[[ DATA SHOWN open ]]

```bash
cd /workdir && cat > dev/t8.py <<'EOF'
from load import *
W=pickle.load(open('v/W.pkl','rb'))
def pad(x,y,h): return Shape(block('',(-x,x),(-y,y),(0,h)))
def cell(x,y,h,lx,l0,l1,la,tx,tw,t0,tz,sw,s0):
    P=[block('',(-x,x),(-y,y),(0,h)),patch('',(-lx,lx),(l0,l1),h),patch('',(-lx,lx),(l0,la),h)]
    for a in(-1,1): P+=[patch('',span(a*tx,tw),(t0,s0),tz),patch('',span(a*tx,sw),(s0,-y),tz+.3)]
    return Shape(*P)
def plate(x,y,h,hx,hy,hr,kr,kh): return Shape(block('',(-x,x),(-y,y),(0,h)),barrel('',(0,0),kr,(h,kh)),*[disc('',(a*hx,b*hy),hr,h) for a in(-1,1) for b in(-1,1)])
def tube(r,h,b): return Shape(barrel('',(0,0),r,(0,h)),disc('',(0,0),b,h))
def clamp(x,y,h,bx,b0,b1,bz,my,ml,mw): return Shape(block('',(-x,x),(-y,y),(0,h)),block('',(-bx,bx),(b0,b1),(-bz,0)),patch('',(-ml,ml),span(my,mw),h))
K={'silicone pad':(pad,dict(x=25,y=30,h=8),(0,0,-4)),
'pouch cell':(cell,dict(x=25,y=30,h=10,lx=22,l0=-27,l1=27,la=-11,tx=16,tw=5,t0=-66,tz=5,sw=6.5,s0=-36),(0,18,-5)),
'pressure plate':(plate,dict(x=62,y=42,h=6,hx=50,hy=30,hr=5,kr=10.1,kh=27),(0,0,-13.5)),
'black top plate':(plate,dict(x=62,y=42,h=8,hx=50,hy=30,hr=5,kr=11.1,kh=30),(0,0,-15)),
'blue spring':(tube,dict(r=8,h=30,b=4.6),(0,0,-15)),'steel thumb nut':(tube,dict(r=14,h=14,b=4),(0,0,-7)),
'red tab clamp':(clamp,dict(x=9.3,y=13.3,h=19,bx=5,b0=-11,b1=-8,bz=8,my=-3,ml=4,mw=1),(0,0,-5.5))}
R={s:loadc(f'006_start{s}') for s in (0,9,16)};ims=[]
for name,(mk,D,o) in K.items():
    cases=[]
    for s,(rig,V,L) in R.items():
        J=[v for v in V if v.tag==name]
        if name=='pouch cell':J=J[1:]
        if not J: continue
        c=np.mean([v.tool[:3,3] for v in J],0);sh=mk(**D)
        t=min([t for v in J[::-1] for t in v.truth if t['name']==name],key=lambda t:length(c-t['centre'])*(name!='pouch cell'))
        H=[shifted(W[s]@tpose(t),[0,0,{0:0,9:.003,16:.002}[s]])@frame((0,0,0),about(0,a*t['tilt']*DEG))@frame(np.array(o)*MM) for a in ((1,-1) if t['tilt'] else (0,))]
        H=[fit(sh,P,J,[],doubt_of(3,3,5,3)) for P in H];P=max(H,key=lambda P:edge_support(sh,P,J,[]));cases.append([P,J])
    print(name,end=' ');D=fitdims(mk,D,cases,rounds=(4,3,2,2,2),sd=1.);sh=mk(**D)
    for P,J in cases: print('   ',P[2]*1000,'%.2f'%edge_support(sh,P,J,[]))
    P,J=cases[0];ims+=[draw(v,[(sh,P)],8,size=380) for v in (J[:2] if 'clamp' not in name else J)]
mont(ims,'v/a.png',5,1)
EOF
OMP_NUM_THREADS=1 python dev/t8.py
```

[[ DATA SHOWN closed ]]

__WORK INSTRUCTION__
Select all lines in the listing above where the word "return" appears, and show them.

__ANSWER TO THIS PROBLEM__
def pad(x,y,h): return Shape(block('',(-x,x),(-y,y),(0,h)))
    return Shape(*P)
def plate(x,y,h,hx,hy,hr,kr,kh): return Shape(block('',(-x,x),(-y,y),(0,h)),barrel('',(0,0),kr,(h,kh)),*[disc('',(a*hx,b*hy),hr,h) for a in(-1,1) for b in(-1,1)])
def tube(r,h,b): return Shape(barrel('',(0,0),r,(0,h)),disc('',(0,0),b,h))
def clamp(x,y,h,bx,b0,b1,bz,my,ml,mw): return Shape(block('',(-x,x),(-y,y),(0,h)),block('',(-bx,bx),(b0,b1),(-bz,0)),patch('',(-ml,ml),span(my,mw),h))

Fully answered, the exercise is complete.